Photos, You and the Temple

Image by Terje Sollie

         Temple Guardians often navigate the cross-currents where individual freedoms clash with individual privacy – never more so than dealing with photographers inside the Temple.  As Guardians, we know that Burners love to take home images from Black Rock City, but we also recognize that people experiencing the emotional highs and lows of a Temple visit have an absolute right to their privacy.  So, when a Guardian sees that privacy being assailed by a photographer, knowing that the images being captured could end up splashed across the Internet, we give the benefit of the doubt to the individual who may be grieving the loss of a loved one or embracing a new-found understanding about a relationship.

         For Burners who seek creative freedom above all else, such an interruption by a Temple Guardian may seem not only rude but also the antithesis of why they come to the Burn.  But Guardians have a duty to hold the space of the Temple as a sanctuary for people to experience whatever they need during their visit. We are trained to err on the side of providing freedom from interference for all who enter the sacred space.

         Consent is the cornerstone of the right to take pictures of individuals at Burning Man.  Such consent is usually given automatically by friends, family, and camp-mates at the Burn; but not by those experiencing private moments at the Temple.  Not only will we ask Burners to stop taking pictures of individuals who have not given their consent, but we will also prevent photographers from walking up to someone deep inside their grief to ask for such consent. 

         The job of monitoring photography within the Temple has become much more complex with the advent of smart-phones.  Now almost everyone carries a camera with them, thus increasing the number of pictures being taken at BRC and the unseen cameras entering the Temple.  So, we’ve put together some “rules of the road” for photographers in the Temple.

OK to Shoot:

  • The structure itself – both outside and inside
  • People in the Temple who have given their consent to be photographed
  • Wide shots of unidentifiable people around the Temple

Not Okay to Shoot:

  • Individuals who are grieving for or celebrating a life or experiencing an outward emotional reaction (unless they have given specific permission)
  • Private memorials (again, unless permission has been given) – especially when the memorial features names and images
  • Anyone who asks not to have their picture taken
  • Photos taken for commercial intent (e.g., fashion shoots inside the Temple)

In recent years, Guardians have experienced numerous attempts to use the Temple for fashion photo shoots or other commercial purposes.  In some cases, the people involved try to conceal the activity, so we have to be especially observant for hidden camera shoots and other subterfuges.  A commercial photo shoot must be stopped in its tracks because it is the antithesis of the Temple’s purpose. Don’t hesitate to call in a Voice to help if you spot such a situation.  One clue to watch for: people who look like models and who are fashionably attired parading through the Temple. Someone may be stealthily taking pictures that will show up on Instagram or on a company’s website.  It is not only wrong to use the sacred space for such commercial purposes, but it may also destroy the peace and harmony that we seek to protect.

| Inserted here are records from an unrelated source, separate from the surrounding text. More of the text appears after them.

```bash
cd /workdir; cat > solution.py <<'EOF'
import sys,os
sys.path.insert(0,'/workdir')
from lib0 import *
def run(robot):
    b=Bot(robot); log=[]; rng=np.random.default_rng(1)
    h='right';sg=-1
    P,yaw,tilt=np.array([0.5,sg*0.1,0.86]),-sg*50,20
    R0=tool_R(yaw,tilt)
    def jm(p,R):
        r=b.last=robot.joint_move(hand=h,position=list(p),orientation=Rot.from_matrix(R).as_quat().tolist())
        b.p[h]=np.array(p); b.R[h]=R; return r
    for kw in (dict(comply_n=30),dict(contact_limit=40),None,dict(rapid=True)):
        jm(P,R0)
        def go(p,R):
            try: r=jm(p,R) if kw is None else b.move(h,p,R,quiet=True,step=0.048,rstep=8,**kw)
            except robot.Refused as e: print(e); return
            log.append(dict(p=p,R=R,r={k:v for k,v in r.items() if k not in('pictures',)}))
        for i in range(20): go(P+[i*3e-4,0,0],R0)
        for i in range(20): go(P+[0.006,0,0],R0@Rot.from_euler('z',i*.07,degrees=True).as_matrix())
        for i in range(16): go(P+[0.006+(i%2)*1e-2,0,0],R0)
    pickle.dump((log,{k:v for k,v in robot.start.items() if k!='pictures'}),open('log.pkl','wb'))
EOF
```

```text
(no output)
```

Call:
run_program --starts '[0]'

Most professional photographers and journalists attending Burning Man register themselves and their cameras with Media Mecca and are supposed to have numbered tags on their equipment.  They’ve also been briefed on the “rules of the road” for photography in Black Rock City and signed written agreements to follow these guidelines. This registration in no way gives them priority access to the Temple or license to interfere in participant’s experiences for the sake of their shot. If a registered camera is involved in an intrusive incident at the Temple, take down the number on the tag and notify your Voice so Support can report the violation to Media Mecca.

As cell phone use on playa has increased in recent years, the vast majority of cameras on playa have not been registered cameras and their owners may not necessarily understand or respect that all of Burning Man is a zone of privacy where consent is required before an image may be recorded. Guardians are sometimes all that stands between individuals who seek private moments in the Temple and Burners who either don’t understand or respect the culture and rules.  So, what do we do when we encounter a problematic photographer situation? Here’s how one experienced Guardian describes how he deals with an intruding photographer: start by asking nicely for them to stop taking pictures; become insistent if they continue; and take action if all else fails.

In most cases, it takes no more than a gentle nudge to stop an invasion of privacy and return decorum to the Temple.  When it requires a bit more energy, we can still keep our cool and simply ask more firmly. If the situation escalates, Guardians are instructed to call for help from a more senior member of the team, preferably their Voice.  Sometimes, however, the situation warrants immediate action, and in those cases Guardians may elect to insert themselves between the camera’s lens and the person whose privacy is being violated. Always remain non-confrontational, using non-violent steps to block a photo with your body or your hand.  If things continue to escalate, then you must turn the situation over to a Voice. 

While the tips in this article are intended to alert you to the types of problems you might encounter during your shift, they are not inclusive. Your Voice and Support teams are there to help you maintain the integrity and safety of the Temple. Please do not hesitate to ask for their assistance if you’re ever uncertain about how to handle a situation during your shift.